Along those same lines, I find myself relating to people whose mothers have died.  I grieve the loss of that relationship, just from a different angle.

That brings me to another kind of mother.  I have had many sometimes moms step into my life, and I am so grateful to them.  They have helped fill a need in my life, and they were simply caring and being themselves.  Those women were willing to engage with me in a real, authentic way.  Just as kids in joint custody situations have the benefit of seeing more than one option & the different results of different decisions, I  have had the benefit of picking and choosing the mothering advice from bits and pieces of interactions with many mothers.

I am trying to be the best mother I can be, and I am wildly imperfect.  My favorite relationships are wildly imperfect.  They are also wildly loving, reparative, and flexible.  My daughter knows that saying "I'm perfect" is always sarcastic from me.  I make mistakes and admit them, sometimes in a better way than other times.  I know she will have scars from me.   I believe everyone has parent-inflicted scars.  I hope the fact that I know I am imperfect will go a long way toward reconciliation.

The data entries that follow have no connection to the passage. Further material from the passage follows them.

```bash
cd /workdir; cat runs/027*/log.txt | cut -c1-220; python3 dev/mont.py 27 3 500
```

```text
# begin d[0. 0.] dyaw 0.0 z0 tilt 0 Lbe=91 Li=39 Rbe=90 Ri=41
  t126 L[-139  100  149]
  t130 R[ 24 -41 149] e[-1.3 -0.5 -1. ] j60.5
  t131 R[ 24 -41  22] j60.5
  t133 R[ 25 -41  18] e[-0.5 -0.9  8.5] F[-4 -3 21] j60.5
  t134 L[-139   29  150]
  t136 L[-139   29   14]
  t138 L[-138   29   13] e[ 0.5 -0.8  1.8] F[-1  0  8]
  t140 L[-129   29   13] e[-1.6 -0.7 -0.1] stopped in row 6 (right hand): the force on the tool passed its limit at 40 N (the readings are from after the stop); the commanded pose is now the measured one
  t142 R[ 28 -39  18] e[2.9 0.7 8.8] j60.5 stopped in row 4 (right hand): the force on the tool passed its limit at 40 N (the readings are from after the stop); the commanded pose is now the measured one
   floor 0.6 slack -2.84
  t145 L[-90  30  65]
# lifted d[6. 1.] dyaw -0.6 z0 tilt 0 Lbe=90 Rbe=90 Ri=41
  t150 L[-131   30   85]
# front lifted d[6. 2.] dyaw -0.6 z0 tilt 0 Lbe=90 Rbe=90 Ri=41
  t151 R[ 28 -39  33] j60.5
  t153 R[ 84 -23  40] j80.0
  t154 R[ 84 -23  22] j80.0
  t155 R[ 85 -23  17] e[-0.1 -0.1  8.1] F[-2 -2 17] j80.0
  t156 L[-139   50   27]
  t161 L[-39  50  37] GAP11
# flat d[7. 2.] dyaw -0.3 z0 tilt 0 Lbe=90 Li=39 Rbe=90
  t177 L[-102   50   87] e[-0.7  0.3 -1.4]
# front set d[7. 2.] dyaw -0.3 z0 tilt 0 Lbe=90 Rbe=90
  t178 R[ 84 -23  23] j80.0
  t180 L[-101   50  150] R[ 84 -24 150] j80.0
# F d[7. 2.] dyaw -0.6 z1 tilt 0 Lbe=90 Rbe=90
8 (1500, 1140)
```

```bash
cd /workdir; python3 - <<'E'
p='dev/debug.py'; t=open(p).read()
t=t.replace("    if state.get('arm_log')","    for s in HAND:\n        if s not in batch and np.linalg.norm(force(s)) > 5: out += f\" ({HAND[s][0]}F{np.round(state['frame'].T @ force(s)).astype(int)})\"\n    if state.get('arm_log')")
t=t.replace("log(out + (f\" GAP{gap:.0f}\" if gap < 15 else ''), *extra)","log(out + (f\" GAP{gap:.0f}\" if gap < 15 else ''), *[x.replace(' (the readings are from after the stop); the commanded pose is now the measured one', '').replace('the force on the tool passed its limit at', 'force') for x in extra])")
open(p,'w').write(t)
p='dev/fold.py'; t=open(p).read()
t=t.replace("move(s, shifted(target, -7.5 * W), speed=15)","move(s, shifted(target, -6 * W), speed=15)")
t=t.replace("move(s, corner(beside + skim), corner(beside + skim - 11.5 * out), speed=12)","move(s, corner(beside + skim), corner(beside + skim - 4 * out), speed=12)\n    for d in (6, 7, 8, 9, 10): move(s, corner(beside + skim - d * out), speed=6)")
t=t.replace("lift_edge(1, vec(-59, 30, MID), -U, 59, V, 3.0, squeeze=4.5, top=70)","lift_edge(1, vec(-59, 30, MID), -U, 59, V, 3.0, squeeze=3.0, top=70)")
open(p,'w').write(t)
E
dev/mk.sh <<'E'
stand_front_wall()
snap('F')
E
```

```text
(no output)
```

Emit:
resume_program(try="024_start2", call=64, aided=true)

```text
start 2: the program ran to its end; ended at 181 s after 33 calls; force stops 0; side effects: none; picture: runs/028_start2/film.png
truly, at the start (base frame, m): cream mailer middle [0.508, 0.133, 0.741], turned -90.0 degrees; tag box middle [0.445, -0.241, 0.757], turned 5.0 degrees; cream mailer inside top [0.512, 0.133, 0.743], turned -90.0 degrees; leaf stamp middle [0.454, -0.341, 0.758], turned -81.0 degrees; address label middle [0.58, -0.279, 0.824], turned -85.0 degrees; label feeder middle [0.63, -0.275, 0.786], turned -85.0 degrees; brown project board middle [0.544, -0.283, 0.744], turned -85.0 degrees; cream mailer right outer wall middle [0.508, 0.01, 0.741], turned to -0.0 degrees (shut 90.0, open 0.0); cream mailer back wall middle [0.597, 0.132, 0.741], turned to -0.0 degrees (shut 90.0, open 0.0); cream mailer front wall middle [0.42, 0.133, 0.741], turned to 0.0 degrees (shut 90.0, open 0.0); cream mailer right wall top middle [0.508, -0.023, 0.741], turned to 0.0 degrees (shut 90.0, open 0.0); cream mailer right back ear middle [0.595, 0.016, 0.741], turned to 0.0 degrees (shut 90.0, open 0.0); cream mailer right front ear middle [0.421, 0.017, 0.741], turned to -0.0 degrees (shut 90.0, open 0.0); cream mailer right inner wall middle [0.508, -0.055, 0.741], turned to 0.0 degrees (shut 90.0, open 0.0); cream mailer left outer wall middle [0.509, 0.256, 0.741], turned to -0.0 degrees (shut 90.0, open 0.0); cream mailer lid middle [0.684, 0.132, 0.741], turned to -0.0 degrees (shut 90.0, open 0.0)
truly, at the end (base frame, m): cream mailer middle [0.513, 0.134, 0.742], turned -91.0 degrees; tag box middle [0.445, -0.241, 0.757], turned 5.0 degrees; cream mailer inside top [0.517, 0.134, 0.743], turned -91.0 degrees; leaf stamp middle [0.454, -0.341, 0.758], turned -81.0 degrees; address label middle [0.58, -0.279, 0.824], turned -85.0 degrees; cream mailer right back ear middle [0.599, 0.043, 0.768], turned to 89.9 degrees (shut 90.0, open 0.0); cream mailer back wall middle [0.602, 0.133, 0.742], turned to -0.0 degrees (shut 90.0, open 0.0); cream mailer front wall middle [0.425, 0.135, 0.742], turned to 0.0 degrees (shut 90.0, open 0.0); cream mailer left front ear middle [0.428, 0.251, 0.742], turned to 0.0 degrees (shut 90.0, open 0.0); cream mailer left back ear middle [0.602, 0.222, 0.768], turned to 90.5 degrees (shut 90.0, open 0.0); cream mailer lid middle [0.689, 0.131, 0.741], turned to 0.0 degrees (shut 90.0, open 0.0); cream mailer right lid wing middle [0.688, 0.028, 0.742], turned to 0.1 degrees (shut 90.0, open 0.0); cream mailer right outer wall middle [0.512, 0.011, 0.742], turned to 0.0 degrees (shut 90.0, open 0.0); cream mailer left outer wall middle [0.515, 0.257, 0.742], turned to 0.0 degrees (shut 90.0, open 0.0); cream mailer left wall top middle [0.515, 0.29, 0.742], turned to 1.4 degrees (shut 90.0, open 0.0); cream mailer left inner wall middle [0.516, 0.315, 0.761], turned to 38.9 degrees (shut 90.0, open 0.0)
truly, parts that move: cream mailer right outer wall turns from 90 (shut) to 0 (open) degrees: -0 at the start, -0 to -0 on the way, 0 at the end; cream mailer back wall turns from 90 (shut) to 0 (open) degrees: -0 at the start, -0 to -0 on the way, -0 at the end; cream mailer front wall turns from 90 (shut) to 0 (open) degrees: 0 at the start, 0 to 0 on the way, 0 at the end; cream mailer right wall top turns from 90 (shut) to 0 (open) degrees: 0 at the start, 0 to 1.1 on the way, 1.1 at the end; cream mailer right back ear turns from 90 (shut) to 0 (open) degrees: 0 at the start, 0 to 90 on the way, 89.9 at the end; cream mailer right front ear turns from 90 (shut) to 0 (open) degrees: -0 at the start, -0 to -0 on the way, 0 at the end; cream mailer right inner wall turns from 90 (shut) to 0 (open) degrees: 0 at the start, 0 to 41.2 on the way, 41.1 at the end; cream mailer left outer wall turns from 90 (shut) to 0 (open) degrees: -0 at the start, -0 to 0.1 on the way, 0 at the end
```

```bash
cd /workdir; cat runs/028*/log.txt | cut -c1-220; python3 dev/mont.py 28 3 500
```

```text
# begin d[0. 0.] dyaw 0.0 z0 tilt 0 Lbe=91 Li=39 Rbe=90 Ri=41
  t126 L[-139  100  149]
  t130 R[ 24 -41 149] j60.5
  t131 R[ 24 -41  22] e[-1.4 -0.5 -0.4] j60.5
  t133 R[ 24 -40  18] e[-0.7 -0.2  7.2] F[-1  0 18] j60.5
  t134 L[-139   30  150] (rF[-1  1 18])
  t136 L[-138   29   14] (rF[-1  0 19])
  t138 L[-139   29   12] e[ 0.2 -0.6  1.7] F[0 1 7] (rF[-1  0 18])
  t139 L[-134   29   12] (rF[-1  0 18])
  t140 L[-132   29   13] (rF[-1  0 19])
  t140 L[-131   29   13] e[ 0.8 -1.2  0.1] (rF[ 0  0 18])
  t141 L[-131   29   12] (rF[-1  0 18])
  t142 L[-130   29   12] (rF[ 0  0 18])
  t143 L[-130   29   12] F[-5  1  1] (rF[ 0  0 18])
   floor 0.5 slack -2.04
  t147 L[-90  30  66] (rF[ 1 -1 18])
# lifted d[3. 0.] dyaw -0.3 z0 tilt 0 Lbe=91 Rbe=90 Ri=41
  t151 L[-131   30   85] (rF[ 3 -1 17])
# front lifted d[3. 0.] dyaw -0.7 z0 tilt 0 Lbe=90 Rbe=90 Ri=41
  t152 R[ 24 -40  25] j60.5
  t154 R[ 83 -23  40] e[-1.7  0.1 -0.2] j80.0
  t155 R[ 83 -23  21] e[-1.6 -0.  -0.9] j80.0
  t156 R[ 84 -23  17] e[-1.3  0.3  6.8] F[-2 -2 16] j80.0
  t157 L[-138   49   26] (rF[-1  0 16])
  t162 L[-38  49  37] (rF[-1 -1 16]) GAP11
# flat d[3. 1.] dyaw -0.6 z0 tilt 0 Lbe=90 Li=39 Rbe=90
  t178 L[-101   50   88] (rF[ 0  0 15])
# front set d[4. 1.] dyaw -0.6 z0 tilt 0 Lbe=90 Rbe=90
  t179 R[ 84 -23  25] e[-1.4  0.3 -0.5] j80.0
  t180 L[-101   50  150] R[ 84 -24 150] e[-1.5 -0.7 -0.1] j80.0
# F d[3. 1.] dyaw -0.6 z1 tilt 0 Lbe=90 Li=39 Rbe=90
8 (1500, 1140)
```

So, embrace your Mother's Day weekend.  Be a great dog mom; I was for many years.  It totally counts!  Celebrate various kinds of mothers and embrace your own way of mothering, whatever that might mean.  Do your best to find gratitude and fulfillment.  And if you have sadness around that, embrace it, then find your gratitude as well.  You are enough.  Don't let a holiday create negativity in your life if you can help it.